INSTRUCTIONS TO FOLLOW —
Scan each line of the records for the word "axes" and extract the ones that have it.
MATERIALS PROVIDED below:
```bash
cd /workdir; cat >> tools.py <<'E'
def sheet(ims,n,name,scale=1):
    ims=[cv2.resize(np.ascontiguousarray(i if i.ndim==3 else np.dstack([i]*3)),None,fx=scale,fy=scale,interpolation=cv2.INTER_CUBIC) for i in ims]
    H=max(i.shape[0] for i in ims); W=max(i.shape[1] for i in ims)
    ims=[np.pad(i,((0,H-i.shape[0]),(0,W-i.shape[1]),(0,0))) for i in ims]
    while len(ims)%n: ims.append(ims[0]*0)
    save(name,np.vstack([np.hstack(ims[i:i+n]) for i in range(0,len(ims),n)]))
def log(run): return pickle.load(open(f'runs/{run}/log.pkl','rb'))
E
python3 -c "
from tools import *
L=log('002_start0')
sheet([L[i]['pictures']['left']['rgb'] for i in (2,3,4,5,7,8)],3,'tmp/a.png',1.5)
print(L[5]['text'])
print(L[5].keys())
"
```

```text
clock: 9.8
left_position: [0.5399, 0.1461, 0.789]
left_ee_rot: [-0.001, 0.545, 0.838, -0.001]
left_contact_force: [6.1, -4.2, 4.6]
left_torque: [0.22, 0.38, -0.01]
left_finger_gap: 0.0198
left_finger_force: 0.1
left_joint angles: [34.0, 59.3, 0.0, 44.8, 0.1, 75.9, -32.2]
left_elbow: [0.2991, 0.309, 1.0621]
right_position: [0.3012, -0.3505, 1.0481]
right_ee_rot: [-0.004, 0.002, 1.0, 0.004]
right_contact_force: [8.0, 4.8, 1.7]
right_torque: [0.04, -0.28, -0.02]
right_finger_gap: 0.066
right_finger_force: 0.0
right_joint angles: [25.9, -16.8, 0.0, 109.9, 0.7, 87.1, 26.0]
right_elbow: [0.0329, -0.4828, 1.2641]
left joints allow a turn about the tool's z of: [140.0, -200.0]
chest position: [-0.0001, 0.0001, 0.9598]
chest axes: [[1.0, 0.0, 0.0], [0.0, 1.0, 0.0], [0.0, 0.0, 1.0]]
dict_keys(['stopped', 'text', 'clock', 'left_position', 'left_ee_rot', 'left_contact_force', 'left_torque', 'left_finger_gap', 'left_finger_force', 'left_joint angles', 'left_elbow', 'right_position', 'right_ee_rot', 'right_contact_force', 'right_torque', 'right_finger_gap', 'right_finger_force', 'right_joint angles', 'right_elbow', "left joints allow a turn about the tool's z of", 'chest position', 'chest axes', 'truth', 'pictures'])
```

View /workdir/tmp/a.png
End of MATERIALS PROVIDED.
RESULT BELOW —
chest axes: [[1.0, 0.0, 0.0], [0.0, 1.0, 0.0], [0.0, 0.0, 1.0]]
dict_keys(['stopped', 'text', 'clock', 'left_position', 'left_ee_rot', 'left_contact_force', 'left_torque', 'left_finger_gap', 'left_finger_force', 'left_joint angles', 'left_elbow', 'right_position', 'right_ee_rot', 'right_contact_force', 'right_torque', 'right_finger_gap', 'right_finger_force', 'right_joint angles', 'right_elbow', "left joints allow a turn about the tool's z of", 'chest position', 'chest axes', 'truth', 'pictures'])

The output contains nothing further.